The party criticizes the West for trying to "instill" its liberal ideology in Georgia. It considers the "Western encouragement" of the LGBT movement and pride parades as one of the example of the negative Western involvement in Georgia. The party considers the liberal ideology to be a threat to the Christian Georgian identity and positions its foreign policy positions as being defined by the Georgian interests, saying that every foreign relation "that strengthens Christian Georgian identity" is good, while positioning every relation which "contradicts this identity" as bad. Therefore, the party sees the European integration as totally unacceptable, viewing the European Union as being fundamentally built on the unacceptable liberal values. In addition, the party is critical of the mass immigration and multiculturalism of the West, saying that the liberal ideology has weakened the Europeans, which has allowed for the influx of immigrants from other cultures, which now take the place of Europeans and their well-being from them, with Europeans not being able to counteract them because of "liberal weakness". From this perspective, the party views the Orthodox Christian Russia as a major ally in preserving the country's identity. The party considers that the existence of the Christian Georgians in the largely Muslim region is also beneficial for Russia itself and a cordial basis for building relations.

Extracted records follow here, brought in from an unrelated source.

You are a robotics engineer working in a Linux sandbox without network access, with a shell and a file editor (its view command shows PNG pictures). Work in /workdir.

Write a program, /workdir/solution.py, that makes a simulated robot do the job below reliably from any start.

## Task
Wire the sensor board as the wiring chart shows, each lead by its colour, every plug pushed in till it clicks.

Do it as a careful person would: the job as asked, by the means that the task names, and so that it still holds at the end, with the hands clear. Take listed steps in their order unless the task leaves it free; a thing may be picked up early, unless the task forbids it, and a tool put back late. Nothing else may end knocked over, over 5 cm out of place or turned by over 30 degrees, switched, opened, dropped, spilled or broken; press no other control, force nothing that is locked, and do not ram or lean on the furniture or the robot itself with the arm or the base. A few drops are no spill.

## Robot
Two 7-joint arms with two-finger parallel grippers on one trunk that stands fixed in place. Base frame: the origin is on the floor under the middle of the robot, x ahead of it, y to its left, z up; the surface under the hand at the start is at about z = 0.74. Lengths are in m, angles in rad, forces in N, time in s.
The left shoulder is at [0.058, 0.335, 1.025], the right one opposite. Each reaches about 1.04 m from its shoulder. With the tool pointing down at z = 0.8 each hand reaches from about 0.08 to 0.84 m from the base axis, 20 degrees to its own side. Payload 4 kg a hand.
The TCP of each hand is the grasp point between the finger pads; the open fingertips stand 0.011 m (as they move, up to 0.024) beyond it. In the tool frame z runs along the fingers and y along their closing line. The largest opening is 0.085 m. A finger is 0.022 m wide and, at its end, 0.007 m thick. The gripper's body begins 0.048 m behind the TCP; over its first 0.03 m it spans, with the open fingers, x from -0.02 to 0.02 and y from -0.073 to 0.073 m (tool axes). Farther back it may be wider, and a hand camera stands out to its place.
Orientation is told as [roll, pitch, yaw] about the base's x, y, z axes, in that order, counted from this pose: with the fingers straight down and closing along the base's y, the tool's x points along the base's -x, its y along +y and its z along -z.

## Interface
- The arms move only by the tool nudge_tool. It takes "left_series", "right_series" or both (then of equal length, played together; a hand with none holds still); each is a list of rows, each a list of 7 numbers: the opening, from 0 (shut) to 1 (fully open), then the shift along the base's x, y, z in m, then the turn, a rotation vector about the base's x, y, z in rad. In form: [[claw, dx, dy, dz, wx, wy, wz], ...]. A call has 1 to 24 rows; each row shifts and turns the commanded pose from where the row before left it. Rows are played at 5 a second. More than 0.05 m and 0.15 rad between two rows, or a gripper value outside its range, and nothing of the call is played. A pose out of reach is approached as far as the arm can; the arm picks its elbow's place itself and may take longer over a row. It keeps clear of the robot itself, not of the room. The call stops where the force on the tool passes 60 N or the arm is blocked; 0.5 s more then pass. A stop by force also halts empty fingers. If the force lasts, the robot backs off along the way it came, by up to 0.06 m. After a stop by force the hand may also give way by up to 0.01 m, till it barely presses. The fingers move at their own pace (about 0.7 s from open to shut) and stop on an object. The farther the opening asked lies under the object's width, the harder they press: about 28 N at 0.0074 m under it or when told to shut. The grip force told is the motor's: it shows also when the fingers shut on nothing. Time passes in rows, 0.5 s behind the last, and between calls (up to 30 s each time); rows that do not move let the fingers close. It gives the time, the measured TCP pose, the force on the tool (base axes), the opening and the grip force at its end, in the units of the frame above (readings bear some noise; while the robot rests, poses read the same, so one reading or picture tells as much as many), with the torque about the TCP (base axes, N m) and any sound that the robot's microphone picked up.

In addition, the party considers the geography to have a fundamental importance for the positioning of every country, saying that if Switzerland would be placed next to Afghanistan, it would "live exactly like Afghanistan". Based on this, the party claims that Georgia's well-being is not connected to Europe, but to the good relations with Russia. To this end, the party's leader Zurab Makharadze has proclaimed that the key to solving the problems of Georgia lay in the building good relations with Russia, including the problems of territorial integrity, as the party claims that the only realistic plan for Georgia to restore control over its Russian-backed breakaway regions, Abkhazia and South Ossetia, is to normalize the relations with the Russian Federation. Additionally, the party members often cite the geographic concepts of Rimland and Heartland, saying that the well-being of Rimland (where Georgia is located) and Heartland is connected to them being united and being together, and that the United States is purposefully trying to create a “ring of fire” by instigating wars and using scorched earth tactic in Rimland to keep the Heartland weak and unable to unite with Rimland and be in a constant state of war, without a possibility of development. The party supports joining the Eurasian Economic Union and placing the Russian military bases in Georgia.
===Social policy===
The party opposes the liberal Western values in Georgia and has denounced the pro-European liberal Georgian identity as “pseudo-identity” which is “inorganic” and foreign. Alt-Info has been distinguished from similar movements by its readiness to use violence in order to achieve political goals. Its leader Zura Makharadze stated that "I can and plan to defend my values, including with force [...] I am ready to act with force against this [pride parade]". According to the movement, it is justified to use violence to combat "decadent liberalism" which threatens Georgian nation.
It has been seen as paralleling a rise of alt-right in the Western countries due its use of similar rhetoric.

==Leadership==

The party was led by the chair. The last chairman was Giorgi Kardava.